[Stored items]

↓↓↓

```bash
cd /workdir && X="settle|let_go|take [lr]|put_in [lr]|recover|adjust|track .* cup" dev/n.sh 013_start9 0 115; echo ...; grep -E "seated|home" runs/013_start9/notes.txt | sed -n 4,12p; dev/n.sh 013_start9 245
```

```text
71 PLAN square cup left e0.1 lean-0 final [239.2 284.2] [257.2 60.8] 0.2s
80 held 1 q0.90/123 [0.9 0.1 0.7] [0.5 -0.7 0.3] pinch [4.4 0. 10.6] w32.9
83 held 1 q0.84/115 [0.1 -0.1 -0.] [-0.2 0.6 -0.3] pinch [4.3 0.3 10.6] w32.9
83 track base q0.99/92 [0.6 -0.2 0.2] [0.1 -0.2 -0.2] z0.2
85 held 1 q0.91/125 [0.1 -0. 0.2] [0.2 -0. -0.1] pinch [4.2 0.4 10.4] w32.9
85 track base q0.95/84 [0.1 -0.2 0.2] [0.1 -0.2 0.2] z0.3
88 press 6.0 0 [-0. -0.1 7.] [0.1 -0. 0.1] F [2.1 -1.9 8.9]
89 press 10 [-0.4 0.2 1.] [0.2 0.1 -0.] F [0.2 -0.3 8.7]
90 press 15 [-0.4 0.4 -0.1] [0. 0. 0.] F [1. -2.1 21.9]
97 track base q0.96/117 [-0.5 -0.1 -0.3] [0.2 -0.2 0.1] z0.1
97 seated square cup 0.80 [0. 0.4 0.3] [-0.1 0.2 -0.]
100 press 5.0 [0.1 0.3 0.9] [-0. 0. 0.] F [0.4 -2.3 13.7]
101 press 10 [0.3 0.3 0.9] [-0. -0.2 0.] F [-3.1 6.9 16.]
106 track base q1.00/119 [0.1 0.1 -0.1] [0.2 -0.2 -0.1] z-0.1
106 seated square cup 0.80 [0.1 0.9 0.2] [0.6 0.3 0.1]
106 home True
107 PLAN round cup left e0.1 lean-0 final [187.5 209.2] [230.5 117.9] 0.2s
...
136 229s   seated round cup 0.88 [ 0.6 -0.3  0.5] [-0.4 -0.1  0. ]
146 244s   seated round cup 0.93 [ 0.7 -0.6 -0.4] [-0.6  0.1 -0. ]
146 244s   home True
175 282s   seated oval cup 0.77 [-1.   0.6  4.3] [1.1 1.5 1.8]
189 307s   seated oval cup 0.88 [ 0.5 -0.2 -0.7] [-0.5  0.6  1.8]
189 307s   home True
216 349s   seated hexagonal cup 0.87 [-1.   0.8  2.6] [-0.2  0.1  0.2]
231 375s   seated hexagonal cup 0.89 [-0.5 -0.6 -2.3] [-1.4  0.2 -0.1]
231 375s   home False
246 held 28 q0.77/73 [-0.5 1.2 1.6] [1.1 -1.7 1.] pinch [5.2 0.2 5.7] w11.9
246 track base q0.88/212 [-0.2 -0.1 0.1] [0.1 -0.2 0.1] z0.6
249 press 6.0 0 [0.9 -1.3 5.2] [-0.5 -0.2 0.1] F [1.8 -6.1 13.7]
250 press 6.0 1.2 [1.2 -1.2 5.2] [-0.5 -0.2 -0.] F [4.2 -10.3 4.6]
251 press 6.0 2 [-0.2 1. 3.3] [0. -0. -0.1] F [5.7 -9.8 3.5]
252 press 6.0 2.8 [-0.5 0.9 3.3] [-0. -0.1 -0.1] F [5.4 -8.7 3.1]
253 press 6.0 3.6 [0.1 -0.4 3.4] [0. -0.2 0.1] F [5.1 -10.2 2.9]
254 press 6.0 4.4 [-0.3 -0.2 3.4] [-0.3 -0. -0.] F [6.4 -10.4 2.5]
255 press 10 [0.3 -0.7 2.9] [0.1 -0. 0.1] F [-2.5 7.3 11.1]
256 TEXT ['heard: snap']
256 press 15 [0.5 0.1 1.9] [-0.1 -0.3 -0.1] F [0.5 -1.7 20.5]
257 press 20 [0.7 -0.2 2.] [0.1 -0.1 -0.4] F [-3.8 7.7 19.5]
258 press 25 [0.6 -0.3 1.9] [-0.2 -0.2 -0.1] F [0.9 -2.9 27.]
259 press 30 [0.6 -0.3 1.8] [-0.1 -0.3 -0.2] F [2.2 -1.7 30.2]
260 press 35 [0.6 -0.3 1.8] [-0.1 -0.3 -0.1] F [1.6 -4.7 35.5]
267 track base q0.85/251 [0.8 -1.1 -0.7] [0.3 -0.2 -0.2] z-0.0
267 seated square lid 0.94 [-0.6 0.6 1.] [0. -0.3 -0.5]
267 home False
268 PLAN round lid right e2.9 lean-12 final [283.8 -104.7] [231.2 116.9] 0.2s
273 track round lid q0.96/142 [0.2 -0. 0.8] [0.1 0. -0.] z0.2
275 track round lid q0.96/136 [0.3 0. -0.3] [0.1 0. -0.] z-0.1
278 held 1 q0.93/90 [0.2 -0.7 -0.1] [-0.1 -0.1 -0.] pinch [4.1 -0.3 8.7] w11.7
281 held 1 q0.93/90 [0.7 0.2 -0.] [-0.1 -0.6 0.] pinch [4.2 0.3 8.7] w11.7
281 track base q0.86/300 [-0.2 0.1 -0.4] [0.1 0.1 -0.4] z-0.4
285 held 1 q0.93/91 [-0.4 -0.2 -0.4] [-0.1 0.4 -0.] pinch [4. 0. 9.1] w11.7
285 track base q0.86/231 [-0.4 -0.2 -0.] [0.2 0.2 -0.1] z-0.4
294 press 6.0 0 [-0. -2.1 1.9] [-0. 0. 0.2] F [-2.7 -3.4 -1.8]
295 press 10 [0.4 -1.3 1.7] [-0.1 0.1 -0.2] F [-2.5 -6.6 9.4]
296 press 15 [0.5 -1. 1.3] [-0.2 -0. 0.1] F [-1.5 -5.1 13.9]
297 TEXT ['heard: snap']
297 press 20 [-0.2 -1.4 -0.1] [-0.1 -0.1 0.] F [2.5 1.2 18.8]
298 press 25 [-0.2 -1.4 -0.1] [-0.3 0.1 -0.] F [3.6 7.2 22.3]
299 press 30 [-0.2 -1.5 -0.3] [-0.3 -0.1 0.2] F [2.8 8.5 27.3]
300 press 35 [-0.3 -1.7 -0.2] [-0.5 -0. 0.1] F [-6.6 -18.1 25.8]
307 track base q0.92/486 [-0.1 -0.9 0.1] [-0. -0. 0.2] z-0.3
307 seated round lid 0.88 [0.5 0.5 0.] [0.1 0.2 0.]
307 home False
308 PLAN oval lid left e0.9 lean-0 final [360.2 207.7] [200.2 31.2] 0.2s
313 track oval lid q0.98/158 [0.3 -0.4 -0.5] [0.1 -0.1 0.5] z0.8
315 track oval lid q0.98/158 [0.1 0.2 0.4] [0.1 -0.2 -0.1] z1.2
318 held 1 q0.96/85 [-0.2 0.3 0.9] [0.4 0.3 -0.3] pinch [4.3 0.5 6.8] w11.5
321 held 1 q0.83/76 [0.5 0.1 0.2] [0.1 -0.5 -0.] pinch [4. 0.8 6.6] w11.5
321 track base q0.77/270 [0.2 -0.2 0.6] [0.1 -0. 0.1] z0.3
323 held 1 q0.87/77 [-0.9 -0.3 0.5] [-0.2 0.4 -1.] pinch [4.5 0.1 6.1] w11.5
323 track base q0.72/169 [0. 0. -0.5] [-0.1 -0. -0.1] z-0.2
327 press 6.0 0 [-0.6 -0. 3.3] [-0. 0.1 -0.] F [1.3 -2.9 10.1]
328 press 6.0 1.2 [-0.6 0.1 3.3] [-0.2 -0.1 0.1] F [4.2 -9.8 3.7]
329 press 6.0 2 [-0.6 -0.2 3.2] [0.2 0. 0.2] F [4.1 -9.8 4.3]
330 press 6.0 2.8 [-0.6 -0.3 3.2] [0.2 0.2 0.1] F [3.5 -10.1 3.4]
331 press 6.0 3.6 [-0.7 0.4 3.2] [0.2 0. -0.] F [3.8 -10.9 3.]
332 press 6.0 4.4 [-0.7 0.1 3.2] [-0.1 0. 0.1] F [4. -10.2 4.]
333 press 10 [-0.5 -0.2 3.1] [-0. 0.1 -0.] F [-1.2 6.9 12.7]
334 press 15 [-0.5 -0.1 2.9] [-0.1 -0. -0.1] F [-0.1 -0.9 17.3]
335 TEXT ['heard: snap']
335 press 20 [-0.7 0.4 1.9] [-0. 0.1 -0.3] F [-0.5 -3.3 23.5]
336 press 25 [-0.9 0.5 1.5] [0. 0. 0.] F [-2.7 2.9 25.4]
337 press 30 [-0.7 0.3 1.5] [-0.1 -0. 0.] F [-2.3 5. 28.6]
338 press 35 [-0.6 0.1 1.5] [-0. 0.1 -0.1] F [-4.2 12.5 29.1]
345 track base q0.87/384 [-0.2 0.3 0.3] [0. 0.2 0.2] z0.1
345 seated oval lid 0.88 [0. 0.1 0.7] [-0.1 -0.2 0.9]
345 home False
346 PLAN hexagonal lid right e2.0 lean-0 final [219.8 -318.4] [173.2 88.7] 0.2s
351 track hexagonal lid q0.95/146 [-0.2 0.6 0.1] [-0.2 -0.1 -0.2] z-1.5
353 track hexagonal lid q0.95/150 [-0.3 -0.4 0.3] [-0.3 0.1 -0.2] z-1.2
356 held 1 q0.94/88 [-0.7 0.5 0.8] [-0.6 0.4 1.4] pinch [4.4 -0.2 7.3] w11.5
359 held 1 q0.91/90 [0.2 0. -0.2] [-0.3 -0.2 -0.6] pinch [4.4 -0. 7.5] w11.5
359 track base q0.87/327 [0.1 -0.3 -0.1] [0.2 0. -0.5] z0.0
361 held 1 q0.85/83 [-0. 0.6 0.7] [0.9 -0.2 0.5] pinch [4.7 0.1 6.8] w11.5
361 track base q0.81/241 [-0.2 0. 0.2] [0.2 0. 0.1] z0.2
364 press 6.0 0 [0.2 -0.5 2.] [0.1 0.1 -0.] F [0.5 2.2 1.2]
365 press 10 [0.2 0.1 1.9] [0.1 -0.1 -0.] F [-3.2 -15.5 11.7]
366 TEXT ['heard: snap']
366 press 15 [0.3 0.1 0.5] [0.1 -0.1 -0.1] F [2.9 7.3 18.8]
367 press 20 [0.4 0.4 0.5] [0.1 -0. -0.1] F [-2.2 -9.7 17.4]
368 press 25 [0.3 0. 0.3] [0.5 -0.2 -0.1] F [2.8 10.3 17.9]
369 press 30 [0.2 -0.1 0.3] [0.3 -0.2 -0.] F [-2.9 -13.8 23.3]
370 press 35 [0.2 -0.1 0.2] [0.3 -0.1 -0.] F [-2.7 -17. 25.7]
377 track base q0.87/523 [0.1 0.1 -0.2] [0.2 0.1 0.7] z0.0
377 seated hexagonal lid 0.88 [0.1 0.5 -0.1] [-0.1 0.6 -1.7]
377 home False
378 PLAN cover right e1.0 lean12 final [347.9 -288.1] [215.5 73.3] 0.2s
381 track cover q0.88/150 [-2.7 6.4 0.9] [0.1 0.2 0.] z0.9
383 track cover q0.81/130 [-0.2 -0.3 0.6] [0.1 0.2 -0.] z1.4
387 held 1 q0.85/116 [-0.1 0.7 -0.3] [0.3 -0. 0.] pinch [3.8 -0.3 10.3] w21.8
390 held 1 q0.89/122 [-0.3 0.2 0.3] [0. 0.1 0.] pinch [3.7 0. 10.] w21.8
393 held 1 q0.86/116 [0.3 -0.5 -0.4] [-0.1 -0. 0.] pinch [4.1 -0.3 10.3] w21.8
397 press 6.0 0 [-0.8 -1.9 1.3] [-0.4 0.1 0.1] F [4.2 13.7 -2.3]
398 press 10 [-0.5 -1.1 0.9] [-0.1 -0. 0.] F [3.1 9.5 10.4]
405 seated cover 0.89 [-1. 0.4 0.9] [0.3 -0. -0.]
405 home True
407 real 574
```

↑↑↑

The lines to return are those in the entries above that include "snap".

256 TEXT ['heard: snap']
297 TEXT ['heard: snap']
335 TEXT ['heard: snap']
366 TEXT ['heard: snap']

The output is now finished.